You might hate Wall Street -- and who doesn't this week, but if you work in IT you owe the Street a vote of thanks because the fat cats in financial services have been a major driver of technological innovation.
Given that role, with the markets now in meltdown mode, you might think that cutting-edge technology progress would slow.
[For a deeper look at IT innovation in the financial industry, see "How IT could have prevented the financial meltdown."]
I thought that, too. But after a series of conversations with some very smart folks at Sun Microsystems and IBM, I have a different take. Bear with me as I explain why.
Latency is the enemy
From an IT perspective, the segment of the financial services market that demands the most innovation is the capital markets: the investment banks, hedge funds, and electronic markets. Where the traders work, in other words. Banking and insurance companies are major IT buyers, to be sure, but they tend to be a beat or two behind the cutting edge, says Ambreesh Khanna, the head of Sun's Global Financial Services Group.
Traders are dealing in a slice of time so thin that they are measured in milliseconds. That's infinitely faster than any human can think, of course, but much of the trading that takes place around the globe is computer- and algorithm-driven. "One millisecond can equal $100 million in trading opportunity," says Khanna. And that means the real battle is a struggle to reduce latency.

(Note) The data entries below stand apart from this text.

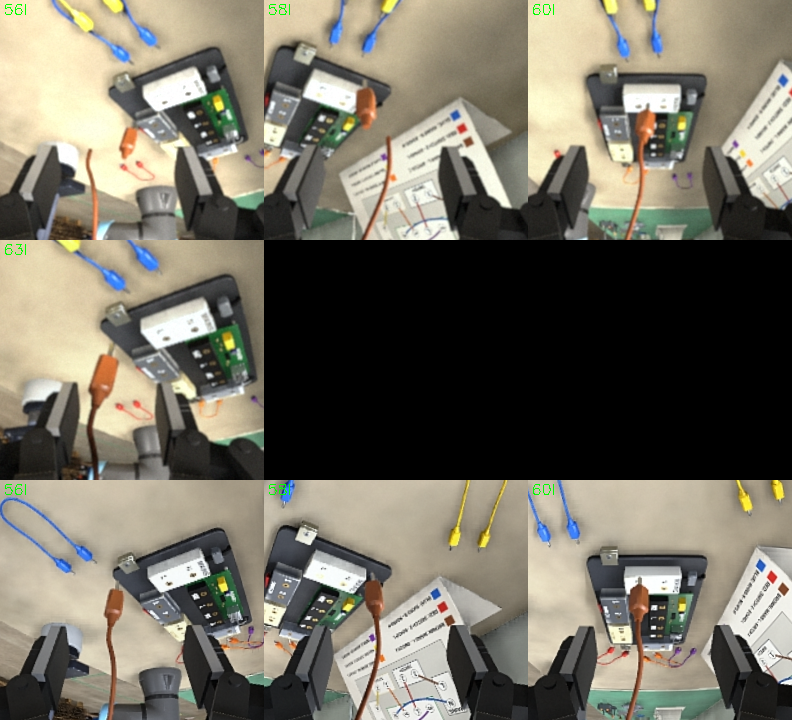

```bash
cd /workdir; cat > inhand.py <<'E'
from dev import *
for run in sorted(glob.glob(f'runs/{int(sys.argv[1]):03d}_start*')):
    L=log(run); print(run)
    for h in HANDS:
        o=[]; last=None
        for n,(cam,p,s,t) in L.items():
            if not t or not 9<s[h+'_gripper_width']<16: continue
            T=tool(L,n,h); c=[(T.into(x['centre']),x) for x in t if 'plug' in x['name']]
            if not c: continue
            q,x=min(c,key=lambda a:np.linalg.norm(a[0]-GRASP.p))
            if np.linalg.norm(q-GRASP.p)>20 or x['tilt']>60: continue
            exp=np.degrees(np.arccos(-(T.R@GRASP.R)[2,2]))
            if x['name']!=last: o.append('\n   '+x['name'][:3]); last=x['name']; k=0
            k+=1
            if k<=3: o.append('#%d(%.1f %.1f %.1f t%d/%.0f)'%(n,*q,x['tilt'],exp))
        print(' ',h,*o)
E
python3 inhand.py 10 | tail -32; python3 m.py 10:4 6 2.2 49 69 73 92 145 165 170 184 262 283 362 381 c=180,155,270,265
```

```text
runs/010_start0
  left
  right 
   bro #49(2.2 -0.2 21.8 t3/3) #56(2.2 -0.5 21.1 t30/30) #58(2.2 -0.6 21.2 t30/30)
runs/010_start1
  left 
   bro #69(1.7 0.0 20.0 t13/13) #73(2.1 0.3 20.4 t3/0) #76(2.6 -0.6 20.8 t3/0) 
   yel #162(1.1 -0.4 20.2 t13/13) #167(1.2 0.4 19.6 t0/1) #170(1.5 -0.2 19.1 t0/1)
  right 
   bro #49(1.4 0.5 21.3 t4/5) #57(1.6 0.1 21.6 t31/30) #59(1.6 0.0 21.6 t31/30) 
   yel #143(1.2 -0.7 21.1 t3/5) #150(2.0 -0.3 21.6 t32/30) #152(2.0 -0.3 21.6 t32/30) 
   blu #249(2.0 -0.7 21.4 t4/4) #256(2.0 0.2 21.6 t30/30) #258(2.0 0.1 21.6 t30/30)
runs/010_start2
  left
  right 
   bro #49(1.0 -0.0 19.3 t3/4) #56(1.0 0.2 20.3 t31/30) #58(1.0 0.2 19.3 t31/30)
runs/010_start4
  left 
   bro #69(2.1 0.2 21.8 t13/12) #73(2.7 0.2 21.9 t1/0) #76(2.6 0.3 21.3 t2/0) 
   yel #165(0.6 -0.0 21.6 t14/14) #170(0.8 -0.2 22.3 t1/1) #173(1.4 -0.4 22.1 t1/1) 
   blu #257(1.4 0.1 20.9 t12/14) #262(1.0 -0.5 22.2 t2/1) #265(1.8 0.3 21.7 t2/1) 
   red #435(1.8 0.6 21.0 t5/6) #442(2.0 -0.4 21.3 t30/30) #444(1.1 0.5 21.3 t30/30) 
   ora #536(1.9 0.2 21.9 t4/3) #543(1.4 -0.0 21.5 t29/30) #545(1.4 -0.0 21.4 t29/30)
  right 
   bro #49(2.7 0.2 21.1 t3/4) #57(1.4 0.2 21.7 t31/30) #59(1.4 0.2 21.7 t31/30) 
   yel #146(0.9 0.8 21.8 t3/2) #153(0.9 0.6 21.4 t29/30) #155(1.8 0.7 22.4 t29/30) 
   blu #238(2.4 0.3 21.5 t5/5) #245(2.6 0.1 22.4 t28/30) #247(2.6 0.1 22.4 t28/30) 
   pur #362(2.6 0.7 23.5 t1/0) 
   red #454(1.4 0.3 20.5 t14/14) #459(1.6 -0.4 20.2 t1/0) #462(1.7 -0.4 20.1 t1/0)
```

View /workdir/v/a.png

That struggle plays out across hardware, especially the CPU, the network, and the software stack. Consumers are often baffled by the push to increase the speed and capacity of silicon, but Wall Street isn't. They're the ones buying massive servers running multiple multicore chips, made by Sun, IBM, Hewlett-Packard, Dell, and others.
Before I go further, let's admit that both Khanna and IBM's Suzanne Duncan, whom I also spoke with, toot their companies' respective horns a bit when describing the cutting-edge work driven by trading.

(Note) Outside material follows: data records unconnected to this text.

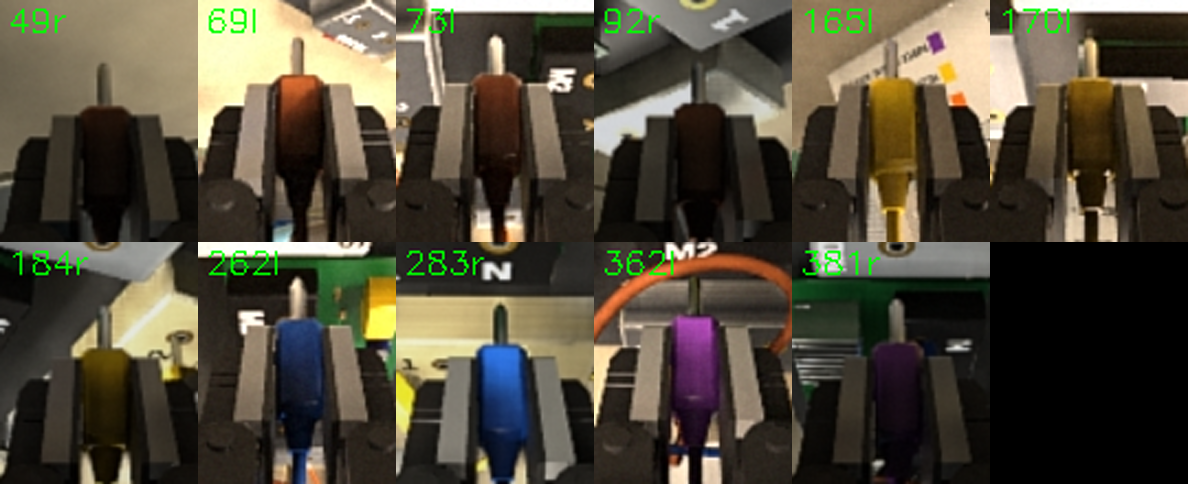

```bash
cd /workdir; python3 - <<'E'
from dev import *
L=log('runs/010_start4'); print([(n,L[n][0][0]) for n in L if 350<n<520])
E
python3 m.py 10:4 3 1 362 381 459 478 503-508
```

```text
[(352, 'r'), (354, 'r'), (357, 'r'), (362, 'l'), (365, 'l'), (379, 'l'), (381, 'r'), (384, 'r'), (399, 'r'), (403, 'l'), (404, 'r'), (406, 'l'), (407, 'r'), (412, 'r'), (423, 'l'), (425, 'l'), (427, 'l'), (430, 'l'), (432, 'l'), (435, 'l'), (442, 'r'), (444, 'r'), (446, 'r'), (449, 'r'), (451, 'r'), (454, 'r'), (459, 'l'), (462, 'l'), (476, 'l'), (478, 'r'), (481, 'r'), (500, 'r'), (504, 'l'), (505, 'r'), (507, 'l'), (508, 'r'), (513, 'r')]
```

Nonetheless, even with such self-promotion factored in, here's a real-world example of Sun's work on latency that goes beyond the obvious hardware improvements the company has developed. Solaris has always used a container model -- apps running in a virtual slice of the OS on a single server. Generally, if an application needs to send data to a second app in a separate container, the data goes all the way back to the networking card and travels through multiple layers of the software stack. The result: latency.
Now Sun's TCP Fusion short-circuits that process and moves data directly from one container to container. The result: less latency as data moves at backplane speed.
"We used to talk about reducing latency to tens of milliseconds; now we talk about single-digit latency," says Khanna, a veteran of more than a decade at Sun.
Global markets demand innovation
Understanding risk in the global financial markets is extremely complex, and it's clear that the lack of insight into the complex derivatives developed to make money during the housing boom is an important contributing factor to the current crisis.
Foreign exchange, a huge market, is already made more rational by a mechanism called Continuous Linked Settlement, which ties together major banks and other players to give them a real-time view of risk, says Suzanne Duncan, financial markets consultant at IBM's Global Business Services.
Meetings are already happening with regulators, including the Securities and Exchange Commission and the Federal Reserve, to plan a similar system that would finally bring transparency to derivatives, Duncan says. (IBM, she notes, is a major technology provider to the CLS.)
That type of system won't be cheap. But Duncan, who speaks regularly with directors and executives of major financial services players, says those companies believe that targeted financial investment in advanced infrastructure is a key to success in today's very difficult environment.
Although those firms tend to have excellent transactional capacity, the crisis has produced huge spikes in volume that test the infrastructure. It's fairly obvious that building baseline capacity to handle those surges is wasteful. So expect those companies to invest in advanced cloud computing as a way to scale on an as-needed basis, she says. Major firms are already planning $1 billion and $2 billion cloud initiatives, an obvious boon to IBM, which has positioned itself as a provider of cloud technology.
That's not to say IT spending as a whole is likely to increase. It won't; at least not in the immediate future.
But as the wounded top-tier players pull back, the second tier "is smelling blood," Khanna says.
Indeed, capital markets companies that are doing reasonably well are planning to spend more on IT next year than this year, says Duncan. "They want to place a strategic bet that they can get ahead of their weakened competitors," she says. It is worth noting that the sentiment is noticeably strong in Asia, says Duncan, who just returned from meetings in that part of the world.
Khanna agrees: "The Asian operations of the tier-one banks are in turmoil. Their competitors will go after their clients, and the battle will start again as the top-tier stabilizes and tries to win back lost business."
Without a doubt, we're all in for a very rocky ride. There will be lots of disruption in IT markets as companies such as Goldman Sachs and Morgan Stanley morph into commercial banks, Bank of America digests Merrill Lynch, and the financial system copes with the costs of an enormous bailout.
But as Khanna and Duncan see it, there may be a pause while people take a deep breath -- but innovation will not stop.